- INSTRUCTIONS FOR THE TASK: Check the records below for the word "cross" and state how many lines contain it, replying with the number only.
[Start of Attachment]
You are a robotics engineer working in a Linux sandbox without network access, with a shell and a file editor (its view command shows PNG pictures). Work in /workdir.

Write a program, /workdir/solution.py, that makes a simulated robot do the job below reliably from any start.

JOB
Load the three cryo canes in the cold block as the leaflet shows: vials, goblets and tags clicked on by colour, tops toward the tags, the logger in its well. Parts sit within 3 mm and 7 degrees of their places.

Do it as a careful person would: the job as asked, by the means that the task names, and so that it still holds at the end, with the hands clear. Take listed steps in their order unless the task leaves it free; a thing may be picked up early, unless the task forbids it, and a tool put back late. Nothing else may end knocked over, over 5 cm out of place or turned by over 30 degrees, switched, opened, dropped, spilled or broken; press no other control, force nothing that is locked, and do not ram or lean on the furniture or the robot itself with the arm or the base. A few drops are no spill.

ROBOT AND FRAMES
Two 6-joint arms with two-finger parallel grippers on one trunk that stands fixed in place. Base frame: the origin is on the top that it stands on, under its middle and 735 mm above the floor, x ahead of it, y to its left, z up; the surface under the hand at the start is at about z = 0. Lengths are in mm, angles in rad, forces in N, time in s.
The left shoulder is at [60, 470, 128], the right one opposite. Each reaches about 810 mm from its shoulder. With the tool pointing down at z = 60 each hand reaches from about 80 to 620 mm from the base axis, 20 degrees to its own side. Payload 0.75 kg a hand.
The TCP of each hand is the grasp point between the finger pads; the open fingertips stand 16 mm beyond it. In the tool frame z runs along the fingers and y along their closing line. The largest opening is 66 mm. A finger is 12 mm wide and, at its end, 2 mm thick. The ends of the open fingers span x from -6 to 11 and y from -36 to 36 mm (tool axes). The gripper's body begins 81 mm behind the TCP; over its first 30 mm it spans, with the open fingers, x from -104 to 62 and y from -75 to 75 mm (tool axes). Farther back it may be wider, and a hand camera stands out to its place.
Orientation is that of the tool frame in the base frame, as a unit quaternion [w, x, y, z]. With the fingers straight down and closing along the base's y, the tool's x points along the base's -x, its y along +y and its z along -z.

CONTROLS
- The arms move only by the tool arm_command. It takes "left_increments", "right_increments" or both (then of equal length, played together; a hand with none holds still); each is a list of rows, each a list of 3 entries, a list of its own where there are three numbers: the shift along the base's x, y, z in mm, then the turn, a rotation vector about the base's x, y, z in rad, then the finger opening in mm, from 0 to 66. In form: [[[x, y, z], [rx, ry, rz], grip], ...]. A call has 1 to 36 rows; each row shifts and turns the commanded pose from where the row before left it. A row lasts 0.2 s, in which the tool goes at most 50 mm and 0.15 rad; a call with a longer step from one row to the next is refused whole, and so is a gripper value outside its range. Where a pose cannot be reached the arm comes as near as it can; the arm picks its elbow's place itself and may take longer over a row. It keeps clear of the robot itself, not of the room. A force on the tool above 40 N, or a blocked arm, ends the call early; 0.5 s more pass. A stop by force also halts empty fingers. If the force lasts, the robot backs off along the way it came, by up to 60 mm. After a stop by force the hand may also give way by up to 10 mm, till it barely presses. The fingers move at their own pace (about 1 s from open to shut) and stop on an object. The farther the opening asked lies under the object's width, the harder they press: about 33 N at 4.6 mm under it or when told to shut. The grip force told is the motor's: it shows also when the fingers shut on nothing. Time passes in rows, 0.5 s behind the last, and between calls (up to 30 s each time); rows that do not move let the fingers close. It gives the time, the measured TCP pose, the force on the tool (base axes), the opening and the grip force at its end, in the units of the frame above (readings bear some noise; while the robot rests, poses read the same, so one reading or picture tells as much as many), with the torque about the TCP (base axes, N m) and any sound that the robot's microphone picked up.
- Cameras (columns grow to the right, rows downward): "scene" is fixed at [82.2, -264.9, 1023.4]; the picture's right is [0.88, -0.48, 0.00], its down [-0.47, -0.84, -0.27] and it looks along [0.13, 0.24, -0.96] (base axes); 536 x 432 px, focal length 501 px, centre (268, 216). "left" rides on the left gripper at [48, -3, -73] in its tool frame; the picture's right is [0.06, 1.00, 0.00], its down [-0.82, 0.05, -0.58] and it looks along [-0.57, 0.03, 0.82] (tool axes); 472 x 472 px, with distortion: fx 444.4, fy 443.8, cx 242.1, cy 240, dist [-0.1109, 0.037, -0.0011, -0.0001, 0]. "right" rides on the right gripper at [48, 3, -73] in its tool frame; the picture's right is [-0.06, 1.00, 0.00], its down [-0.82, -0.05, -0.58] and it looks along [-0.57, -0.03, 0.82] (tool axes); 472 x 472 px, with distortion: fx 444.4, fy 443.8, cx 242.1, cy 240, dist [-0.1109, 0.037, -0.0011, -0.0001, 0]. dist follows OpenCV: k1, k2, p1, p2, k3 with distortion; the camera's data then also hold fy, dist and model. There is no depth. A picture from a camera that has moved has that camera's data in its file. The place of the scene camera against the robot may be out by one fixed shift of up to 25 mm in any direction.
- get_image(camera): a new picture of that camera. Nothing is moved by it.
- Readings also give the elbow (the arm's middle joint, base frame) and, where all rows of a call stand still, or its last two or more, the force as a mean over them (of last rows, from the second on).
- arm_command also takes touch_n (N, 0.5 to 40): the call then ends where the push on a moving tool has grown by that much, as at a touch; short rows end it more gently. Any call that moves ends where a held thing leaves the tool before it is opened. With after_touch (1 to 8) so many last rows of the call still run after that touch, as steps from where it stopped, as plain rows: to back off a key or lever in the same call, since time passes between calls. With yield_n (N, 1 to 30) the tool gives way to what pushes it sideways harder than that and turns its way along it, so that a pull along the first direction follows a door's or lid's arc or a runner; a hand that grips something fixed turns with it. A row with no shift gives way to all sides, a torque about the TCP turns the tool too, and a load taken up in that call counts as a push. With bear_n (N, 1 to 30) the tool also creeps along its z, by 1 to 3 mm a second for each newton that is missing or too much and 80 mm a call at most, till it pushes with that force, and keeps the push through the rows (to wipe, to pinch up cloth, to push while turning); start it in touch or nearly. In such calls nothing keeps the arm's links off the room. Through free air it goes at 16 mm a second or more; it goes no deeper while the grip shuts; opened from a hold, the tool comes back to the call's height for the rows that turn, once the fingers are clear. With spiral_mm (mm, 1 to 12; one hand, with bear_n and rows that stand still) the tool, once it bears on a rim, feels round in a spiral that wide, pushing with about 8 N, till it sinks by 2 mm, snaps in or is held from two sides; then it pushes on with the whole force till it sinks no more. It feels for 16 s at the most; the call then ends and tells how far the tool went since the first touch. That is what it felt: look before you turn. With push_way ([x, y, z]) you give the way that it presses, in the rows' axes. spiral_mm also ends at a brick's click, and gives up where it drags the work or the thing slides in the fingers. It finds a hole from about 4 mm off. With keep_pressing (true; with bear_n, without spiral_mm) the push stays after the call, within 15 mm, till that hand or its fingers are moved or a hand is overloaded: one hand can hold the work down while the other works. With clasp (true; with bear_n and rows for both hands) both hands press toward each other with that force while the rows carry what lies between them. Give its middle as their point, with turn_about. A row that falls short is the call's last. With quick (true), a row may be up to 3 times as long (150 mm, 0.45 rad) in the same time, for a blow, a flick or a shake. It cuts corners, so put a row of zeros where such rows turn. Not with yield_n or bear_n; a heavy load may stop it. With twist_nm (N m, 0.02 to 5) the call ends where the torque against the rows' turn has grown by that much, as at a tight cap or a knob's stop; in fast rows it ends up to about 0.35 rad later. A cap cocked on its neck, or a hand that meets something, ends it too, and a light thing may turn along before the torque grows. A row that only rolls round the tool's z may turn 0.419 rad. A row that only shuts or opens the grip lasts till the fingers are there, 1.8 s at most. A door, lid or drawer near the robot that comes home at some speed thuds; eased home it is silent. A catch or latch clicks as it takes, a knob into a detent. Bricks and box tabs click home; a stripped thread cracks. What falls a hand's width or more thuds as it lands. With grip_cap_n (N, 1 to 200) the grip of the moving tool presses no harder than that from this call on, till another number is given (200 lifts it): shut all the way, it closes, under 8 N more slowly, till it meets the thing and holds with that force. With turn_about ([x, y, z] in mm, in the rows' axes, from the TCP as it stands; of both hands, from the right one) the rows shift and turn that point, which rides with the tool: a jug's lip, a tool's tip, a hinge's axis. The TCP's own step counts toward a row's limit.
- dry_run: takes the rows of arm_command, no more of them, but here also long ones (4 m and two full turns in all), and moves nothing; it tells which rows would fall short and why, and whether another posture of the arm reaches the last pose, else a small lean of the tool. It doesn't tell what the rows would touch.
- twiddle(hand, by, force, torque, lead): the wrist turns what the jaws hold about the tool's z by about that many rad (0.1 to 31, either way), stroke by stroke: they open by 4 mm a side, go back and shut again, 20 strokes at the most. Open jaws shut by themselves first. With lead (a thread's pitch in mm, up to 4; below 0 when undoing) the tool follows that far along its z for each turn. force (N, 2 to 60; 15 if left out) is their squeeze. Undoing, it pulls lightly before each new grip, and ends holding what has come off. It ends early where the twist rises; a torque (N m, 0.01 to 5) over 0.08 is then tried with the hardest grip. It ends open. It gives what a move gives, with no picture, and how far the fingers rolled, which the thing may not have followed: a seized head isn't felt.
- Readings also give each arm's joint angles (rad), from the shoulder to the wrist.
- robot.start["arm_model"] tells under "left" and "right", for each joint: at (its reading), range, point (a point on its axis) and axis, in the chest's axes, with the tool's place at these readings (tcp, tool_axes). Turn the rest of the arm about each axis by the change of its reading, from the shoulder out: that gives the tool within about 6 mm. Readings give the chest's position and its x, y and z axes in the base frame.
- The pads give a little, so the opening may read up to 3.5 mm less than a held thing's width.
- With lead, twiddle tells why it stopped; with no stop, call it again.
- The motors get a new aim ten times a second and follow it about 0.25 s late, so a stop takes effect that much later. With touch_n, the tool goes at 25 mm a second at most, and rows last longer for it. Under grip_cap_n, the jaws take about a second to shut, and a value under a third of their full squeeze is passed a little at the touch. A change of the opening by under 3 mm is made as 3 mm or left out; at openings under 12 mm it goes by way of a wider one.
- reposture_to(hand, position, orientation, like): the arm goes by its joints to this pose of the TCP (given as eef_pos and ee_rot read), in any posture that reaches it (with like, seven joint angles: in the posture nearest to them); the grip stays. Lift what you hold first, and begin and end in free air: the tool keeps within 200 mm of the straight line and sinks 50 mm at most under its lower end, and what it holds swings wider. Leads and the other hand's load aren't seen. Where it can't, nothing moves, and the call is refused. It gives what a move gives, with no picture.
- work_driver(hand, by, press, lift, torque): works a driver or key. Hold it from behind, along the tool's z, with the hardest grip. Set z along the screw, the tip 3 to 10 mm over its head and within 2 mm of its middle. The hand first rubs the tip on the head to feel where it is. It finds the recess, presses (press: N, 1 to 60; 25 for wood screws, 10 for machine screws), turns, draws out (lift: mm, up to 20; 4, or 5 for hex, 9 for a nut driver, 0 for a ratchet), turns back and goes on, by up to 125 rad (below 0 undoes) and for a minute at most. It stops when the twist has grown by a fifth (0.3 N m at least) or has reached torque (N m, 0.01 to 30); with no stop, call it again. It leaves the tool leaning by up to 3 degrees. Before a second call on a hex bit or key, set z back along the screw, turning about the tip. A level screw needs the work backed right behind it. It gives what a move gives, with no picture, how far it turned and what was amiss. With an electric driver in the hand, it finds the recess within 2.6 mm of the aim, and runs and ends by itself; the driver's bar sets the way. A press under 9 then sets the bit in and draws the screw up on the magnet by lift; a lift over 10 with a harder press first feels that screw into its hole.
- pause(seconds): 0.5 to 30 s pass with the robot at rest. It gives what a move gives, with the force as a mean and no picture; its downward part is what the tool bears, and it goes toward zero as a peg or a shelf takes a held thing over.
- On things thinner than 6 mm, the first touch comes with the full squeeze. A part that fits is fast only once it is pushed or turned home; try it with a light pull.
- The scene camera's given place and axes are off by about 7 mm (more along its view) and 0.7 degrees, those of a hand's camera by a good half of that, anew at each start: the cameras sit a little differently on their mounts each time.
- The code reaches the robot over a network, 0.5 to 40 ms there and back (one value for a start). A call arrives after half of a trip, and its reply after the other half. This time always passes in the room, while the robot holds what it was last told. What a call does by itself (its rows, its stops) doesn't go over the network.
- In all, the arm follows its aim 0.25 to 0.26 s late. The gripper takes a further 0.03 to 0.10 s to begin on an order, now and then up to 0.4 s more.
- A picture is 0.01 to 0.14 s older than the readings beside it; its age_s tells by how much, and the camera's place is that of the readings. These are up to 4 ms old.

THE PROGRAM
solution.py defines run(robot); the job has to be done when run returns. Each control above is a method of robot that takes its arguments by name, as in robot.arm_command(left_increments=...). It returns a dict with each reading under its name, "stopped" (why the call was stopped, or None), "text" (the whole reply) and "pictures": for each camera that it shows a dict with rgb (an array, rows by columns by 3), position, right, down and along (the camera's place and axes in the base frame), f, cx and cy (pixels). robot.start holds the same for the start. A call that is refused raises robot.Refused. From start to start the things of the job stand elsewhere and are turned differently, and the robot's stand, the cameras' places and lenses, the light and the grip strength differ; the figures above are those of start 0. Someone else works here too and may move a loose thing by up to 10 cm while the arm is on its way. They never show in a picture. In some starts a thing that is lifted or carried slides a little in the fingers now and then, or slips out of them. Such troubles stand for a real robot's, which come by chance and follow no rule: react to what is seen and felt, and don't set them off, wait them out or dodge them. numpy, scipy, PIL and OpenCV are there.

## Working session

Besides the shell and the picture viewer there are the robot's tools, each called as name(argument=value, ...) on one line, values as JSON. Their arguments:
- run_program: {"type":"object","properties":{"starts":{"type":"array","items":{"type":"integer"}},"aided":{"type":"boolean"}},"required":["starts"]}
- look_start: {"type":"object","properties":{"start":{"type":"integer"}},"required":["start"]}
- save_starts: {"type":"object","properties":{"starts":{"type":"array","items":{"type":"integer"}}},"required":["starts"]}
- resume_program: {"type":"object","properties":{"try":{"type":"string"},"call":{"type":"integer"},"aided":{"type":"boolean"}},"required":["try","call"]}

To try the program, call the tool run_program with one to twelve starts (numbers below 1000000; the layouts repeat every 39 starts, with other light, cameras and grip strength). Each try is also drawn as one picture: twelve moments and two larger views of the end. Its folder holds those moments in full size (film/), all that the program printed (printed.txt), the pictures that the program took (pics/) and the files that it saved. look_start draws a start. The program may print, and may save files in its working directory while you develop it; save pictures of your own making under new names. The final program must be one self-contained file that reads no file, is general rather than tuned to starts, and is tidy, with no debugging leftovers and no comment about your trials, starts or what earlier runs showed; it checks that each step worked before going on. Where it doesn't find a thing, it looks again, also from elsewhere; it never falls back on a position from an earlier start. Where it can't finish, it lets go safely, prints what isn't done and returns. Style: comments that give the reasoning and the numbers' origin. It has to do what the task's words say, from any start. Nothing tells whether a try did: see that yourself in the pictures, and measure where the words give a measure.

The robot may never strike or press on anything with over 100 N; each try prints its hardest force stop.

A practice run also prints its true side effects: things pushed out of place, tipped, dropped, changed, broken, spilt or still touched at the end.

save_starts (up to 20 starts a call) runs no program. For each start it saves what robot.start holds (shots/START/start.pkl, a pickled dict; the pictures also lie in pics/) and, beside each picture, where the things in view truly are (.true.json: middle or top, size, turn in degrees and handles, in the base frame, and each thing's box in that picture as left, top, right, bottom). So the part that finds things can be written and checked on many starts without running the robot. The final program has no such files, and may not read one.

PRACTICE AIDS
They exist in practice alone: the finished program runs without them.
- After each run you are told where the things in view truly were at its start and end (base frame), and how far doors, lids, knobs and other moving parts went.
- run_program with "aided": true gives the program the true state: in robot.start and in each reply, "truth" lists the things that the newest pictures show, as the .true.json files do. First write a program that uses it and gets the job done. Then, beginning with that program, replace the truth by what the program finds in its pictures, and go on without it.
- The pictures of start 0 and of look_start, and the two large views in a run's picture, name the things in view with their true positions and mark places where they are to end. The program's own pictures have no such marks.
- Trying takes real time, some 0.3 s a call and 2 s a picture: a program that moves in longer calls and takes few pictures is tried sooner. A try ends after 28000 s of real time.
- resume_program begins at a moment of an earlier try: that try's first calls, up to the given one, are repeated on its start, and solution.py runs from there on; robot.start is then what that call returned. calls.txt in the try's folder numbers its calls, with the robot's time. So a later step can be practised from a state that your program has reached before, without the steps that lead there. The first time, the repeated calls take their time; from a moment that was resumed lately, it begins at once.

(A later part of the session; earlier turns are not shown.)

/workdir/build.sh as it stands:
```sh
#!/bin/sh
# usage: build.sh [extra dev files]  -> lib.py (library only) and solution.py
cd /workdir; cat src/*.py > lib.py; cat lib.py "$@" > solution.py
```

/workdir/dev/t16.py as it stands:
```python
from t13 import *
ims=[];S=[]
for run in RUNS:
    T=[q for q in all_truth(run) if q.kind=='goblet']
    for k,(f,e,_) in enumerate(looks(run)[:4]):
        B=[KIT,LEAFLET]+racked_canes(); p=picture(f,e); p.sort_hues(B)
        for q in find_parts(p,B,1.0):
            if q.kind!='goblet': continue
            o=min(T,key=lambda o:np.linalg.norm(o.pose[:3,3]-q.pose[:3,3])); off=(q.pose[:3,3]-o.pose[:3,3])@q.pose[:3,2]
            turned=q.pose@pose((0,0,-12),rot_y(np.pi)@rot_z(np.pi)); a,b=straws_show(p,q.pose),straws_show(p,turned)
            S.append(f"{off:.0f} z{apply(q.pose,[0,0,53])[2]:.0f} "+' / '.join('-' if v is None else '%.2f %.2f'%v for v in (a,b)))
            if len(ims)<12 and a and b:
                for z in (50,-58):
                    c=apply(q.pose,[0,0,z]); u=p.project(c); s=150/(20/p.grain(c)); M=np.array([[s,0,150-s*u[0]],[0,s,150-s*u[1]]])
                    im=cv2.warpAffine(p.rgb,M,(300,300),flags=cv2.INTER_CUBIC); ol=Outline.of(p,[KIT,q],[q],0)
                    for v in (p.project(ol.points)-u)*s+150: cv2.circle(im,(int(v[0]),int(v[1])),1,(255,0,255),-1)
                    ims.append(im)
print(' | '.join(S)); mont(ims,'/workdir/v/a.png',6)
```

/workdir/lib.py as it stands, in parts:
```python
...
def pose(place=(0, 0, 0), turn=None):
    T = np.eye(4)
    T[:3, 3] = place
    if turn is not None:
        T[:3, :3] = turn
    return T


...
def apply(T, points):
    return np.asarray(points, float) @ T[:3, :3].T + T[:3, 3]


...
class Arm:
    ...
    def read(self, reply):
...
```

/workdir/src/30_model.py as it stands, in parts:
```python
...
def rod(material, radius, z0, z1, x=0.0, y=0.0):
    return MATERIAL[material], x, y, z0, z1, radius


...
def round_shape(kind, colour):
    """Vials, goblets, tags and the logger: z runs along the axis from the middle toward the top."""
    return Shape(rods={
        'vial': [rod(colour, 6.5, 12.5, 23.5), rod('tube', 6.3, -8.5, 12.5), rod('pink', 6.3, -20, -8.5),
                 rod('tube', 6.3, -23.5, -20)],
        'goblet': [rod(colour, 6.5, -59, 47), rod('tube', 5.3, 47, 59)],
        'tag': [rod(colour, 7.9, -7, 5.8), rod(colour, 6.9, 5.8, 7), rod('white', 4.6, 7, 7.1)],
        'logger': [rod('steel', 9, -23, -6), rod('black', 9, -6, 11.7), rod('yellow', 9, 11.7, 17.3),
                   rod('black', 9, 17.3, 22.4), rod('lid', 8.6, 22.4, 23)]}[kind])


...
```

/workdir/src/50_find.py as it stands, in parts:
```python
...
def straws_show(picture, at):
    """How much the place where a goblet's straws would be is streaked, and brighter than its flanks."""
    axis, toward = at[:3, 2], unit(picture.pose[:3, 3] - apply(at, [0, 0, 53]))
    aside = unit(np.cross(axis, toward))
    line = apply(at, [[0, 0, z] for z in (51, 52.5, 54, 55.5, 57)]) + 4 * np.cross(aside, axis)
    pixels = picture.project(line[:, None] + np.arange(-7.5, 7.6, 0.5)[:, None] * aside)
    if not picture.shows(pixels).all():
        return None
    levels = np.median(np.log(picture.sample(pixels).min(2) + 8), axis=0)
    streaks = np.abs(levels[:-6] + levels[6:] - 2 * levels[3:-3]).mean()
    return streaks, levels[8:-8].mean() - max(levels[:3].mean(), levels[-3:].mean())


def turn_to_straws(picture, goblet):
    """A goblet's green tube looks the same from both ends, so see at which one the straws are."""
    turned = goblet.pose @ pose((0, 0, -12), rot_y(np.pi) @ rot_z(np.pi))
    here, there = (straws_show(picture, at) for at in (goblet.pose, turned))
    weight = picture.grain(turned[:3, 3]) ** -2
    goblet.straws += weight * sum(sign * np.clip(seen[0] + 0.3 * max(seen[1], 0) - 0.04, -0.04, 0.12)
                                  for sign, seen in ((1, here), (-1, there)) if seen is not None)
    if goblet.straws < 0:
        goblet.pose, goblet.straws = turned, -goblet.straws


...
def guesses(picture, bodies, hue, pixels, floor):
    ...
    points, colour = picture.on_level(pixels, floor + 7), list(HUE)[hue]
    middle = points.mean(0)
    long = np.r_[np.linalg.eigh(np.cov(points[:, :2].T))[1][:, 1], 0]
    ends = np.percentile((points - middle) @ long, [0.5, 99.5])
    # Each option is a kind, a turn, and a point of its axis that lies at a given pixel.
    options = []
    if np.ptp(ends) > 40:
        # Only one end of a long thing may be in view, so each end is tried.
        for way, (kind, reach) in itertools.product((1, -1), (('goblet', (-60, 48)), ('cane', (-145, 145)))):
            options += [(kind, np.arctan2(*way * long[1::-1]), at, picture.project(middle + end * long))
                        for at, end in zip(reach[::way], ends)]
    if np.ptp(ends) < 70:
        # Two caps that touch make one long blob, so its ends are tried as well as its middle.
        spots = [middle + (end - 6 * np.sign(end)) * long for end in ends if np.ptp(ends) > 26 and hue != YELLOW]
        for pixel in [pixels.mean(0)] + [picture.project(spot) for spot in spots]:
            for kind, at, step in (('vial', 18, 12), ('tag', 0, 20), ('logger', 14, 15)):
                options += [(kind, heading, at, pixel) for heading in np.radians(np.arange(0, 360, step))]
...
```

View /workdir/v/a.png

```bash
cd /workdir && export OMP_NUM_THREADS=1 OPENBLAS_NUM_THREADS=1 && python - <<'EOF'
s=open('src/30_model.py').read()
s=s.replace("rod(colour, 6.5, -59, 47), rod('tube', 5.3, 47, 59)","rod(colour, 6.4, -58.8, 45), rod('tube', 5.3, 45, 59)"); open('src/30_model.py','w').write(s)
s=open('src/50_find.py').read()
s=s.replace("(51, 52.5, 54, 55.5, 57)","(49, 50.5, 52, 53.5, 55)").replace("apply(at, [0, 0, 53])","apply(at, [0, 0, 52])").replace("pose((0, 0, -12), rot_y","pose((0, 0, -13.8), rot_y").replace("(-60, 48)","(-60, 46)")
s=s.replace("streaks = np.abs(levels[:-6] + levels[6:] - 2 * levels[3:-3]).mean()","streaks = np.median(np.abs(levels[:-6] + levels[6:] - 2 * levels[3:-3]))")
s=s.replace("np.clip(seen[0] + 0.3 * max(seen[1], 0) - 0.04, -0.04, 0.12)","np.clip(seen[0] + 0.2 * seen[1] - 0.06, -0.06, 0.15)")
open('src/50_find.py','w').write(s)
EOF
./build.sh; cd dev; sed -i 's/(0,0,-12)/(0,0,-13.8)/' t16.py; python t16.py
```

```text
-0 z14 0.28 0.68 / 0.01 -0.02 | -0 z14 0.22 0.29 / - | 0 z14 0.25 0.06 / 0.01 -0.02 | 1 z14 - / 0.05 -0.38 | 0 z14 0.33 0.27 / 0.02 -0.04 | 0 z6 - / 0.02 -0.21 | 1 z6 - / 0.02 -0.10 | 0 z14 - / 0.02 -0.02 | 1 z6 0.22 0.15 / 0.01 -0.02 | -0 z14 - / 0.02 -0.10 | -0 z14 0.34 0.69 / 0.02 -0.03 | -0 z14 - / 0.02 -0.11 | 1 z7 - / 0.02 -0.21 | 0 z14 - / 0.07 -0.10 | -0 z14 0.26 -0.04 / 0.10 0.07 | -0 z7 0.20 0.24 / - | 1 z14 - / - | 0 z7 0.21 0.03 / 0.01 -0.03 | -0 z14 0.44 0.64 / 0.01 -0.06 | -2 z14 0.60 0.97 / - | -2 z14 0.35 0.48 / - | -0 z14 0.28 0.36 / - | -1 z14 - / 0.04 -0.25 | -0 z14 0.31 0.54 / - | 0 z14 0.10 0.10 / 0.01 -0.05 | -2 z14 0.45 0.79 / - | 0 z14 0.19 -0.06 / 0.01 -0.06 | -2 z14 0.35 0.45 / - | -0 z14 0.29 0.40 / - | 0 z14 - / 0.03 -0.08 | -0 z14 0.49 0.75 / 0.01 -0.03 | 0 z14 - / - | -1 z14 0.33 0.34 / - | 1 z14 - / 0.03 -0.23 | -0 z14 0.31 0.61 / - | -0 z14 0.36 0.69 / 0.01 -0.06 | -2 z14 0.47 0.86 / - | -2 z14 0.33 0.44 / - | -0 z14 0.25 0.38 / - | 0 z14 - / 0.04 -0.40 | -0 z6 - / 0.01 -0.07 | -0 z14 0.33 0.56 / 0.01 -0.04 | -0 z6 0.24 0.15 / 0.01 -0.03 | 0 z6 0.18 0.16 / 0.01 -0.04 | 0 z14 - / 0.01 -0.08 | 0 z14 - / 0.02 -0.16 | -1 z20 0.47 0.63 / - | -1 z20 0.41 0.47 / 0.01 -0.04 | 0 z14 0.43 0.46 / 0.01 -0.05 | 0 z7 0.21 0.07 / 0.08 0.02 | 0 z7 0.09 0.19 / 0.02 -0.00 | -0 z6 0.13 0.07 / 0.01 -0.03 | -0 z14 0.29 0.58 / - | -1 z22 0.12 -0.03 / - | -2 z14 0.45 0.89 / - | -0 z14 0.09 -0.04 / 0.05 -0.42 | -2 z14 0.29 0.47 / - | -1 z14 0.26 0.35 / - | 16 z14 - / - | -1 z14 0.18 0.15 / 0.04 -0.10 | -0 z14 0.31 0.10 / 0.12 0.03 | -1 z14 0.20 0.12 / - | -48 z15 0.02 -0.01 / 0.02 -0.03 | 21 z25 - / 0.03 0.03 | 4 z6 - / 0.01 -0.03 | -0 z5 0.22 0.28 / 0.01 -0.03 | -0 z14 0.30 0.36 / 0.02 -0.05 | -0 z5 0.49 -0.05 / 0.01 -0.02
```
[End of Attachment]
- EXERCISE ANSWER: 2